One cannot remain long in Glacier National Park without noticing the varying colors of its lake waters. In fact this feature is so striking that ranger-naturalists probably are questioned more about it than about any other feature or phenomenon. To find the answer we must go again, as in so many instances, to the glaciers. As the ice moves it continually breaks rock fragments loose. Some of these are ground into powder as they move against each other and against the bedrock under the glacier. Most types of rock, especially the limestones and shales on which the Park glaciers rest, when ground fine enough yield a gray powder. All melt-water streams issuing from glaciers are cloudy or milky from their load of this finely ground “rock flour.”

Water from Grinnell Glacier is so laden with rock flour that the small lake along the edge of the ice into which the water pours is nearly white. Much of the silt is deposited in this lake, but enough is carried downstream to give Grinnell Lake a beautiful turquoise hue. Some of the very finest sediment which fails to settle in Grinnell Lake is carried a mile farther to Josephine Lake to give it a blue-green color. Even Swiftcurrent Lake, still farther downstream, does not contain clear water.
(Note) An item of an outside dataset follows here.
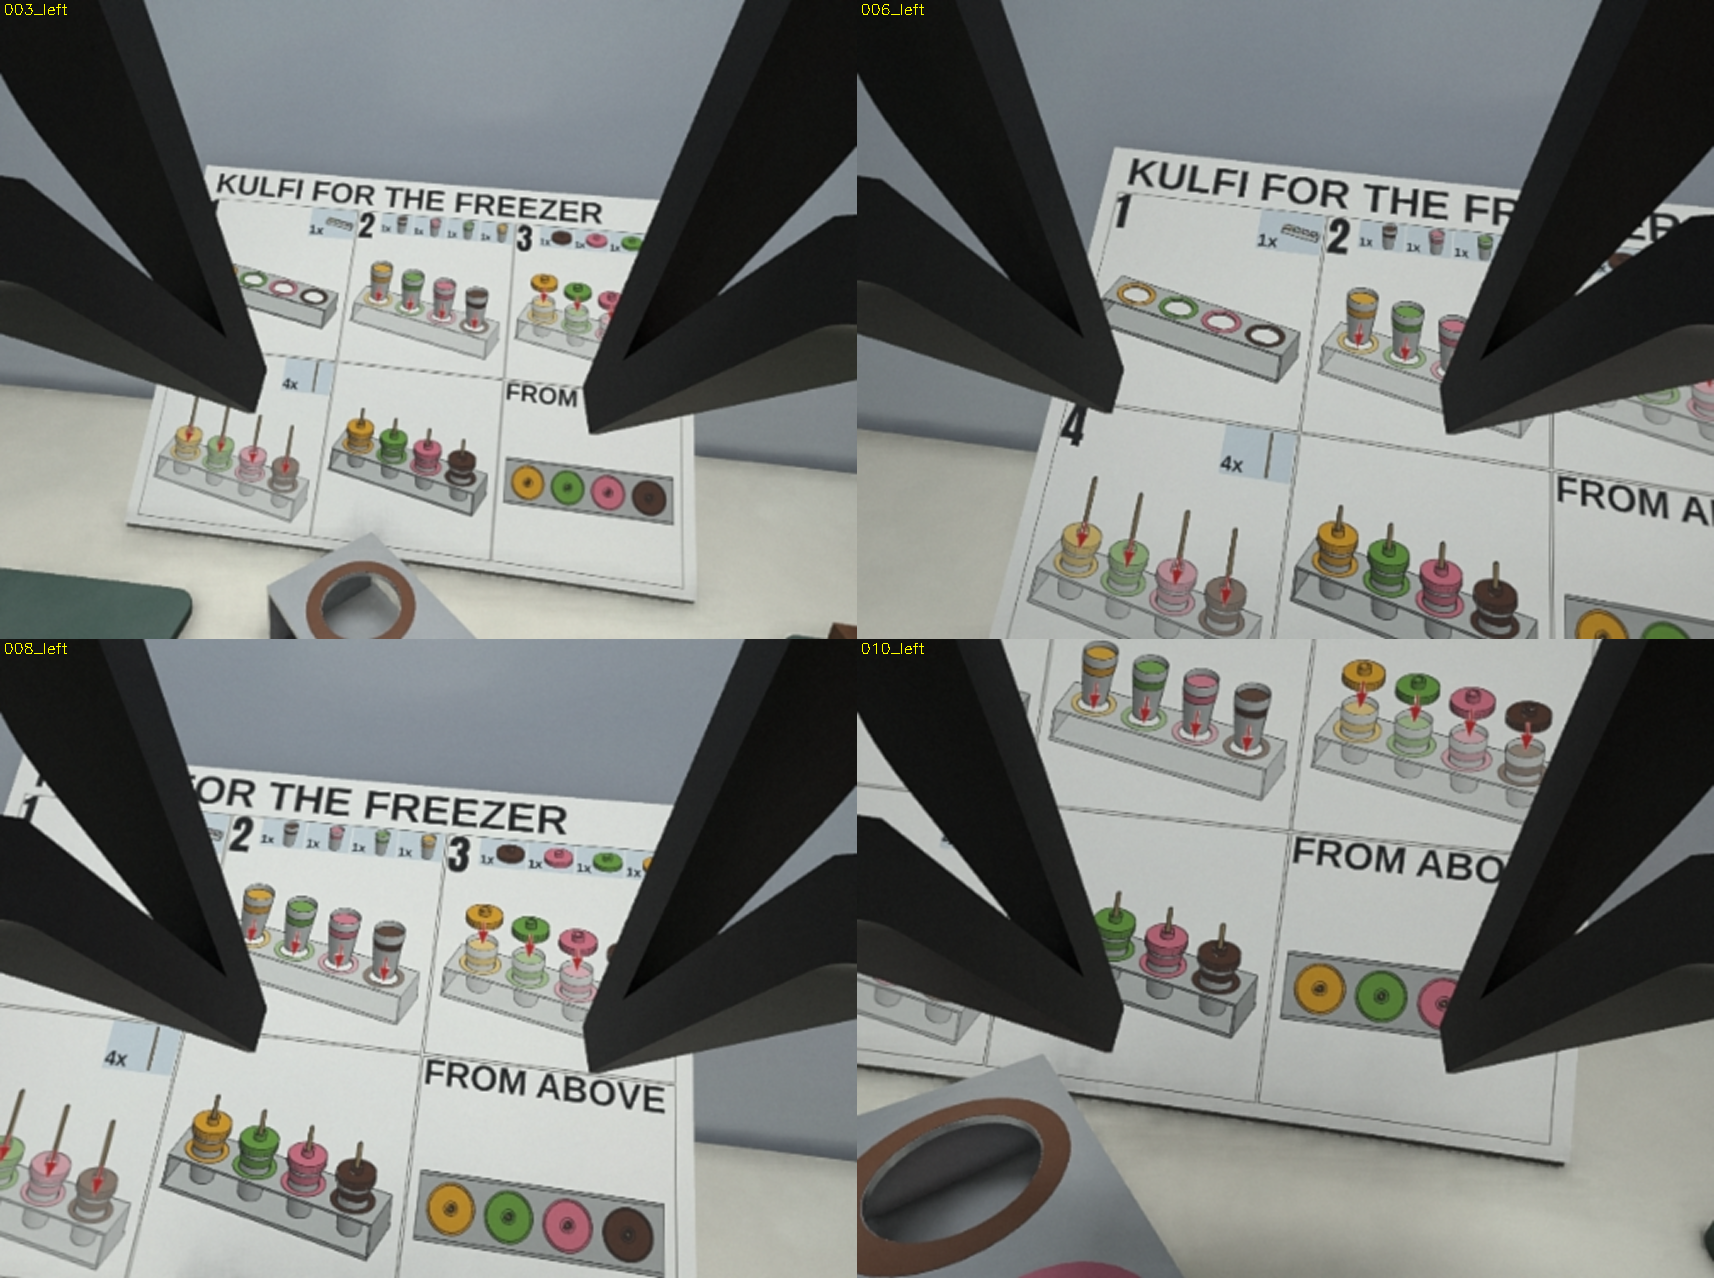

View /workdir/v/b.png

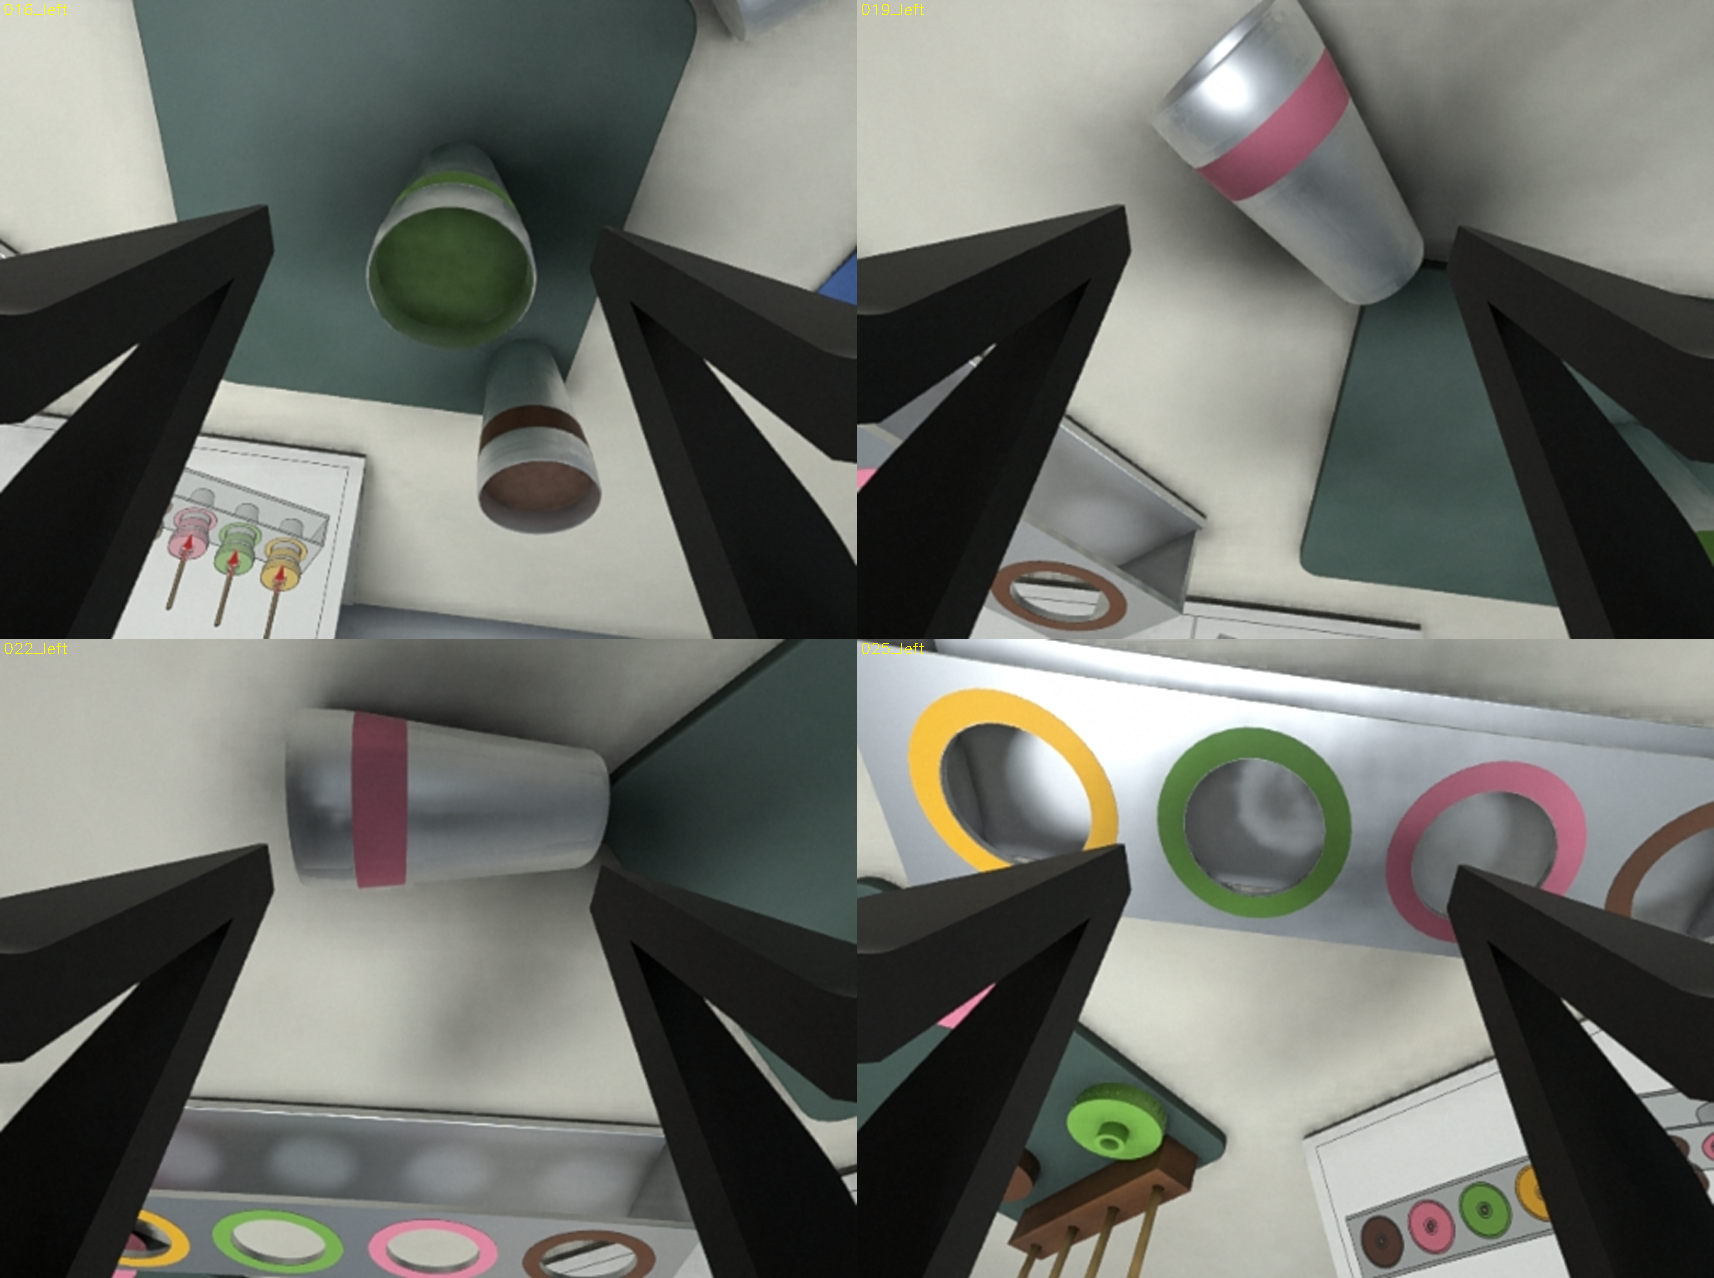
The rock flour which colors these as well as other Park lakes can also be seen in the streams. Baring Creek at Sunrift Gorge (see p. 13 in Motorist’s Guide) is milky with powdered rock from Sexton Glacier. Cataract Creek along the trail between Josephine and Grinnell Lakes is noticeably milky, extraordinarily so in mid-afternoon on very warm days. At such times melting of the glaciers is accelerated and more silt is then supplied to the streams.

Part of Sperry Glacier, in contrast to Grinnell, rests on a bright red shaly rock (known to the geologists as argillite) which yields a red-gray powder when finely ground. Hence the water in several small lakes adjacent to the glacier has a pinkish tint.

Although a large number of Park streams are fed by glaciers there are many others, particularly in the south and west sections, which have no ice as their source. On a trail trip from Sunrift Gorge to Virginia Falls, one is certain to be impressed by the extreme clarity of the water in Virginia Creek. For half a mile below the falls the trail follows this cascading torrent from one crystal pool to another. So clear is the water that we are apt to mistake for wading pools places where the water may be five or more feet deep. Snyder Creek near Lake McDonald Lodge nearly rivals Virginia Creek in clarity. The sources of these two streams obviously are not melting glaciers.

From the foregoing discussion, it is evident that glaciers constitute one of the principal controlling factors in the color of the water in Park streams and lakes. Where there are no ice masses streams are clear, and where glaciers occur the water possesses many shades varying from clear blue through turquoise to gray, and in rare cases even pink.

MORAINE NEAR GRINNELL GLACIER IS 120 FEET HIGH. THE GLACIER EXTENDED NEARLY TO TOP OF MORAINE 50 YEARS AGO. (DYSON PHOTO)

Although the former large glaciers of the Ice Age transported huge amounts of rock debris down the valleys of the Park, the moraines which they deposited are, as a rule, not conspicuous features of the landscape. The Going-to-the-Sun Road, however, crosses several accumulations of moraine in which road cuts have been made. The road traverses a number of such places along the shore of Lake McDonald. Because of the large proportions of rock flour (clay) in these accumulations, the material continually slumps, sometimes sliding onto the road surface. One of these cuts has been partly stabilized by a lattice-like framework of logs. The largest excavation in moraine along the highway is located about three miles east of Logan Pass just below the big loop where the road crosses Siyeh Creek. The surfaces of many boulders in this moraine are marked by grooves and scratches, imparted to them as they were scraped along the side of the valley by the glacier 10,000 or more years ago.

A small moraine is exposed along the exit road from the parking lot at Many Glacier Hotel. It contains a number of small red boulders, the sources of which are the red rock ledges in the mountains several miles up the Swiftcurrent Valley, plainly visible from the hotel.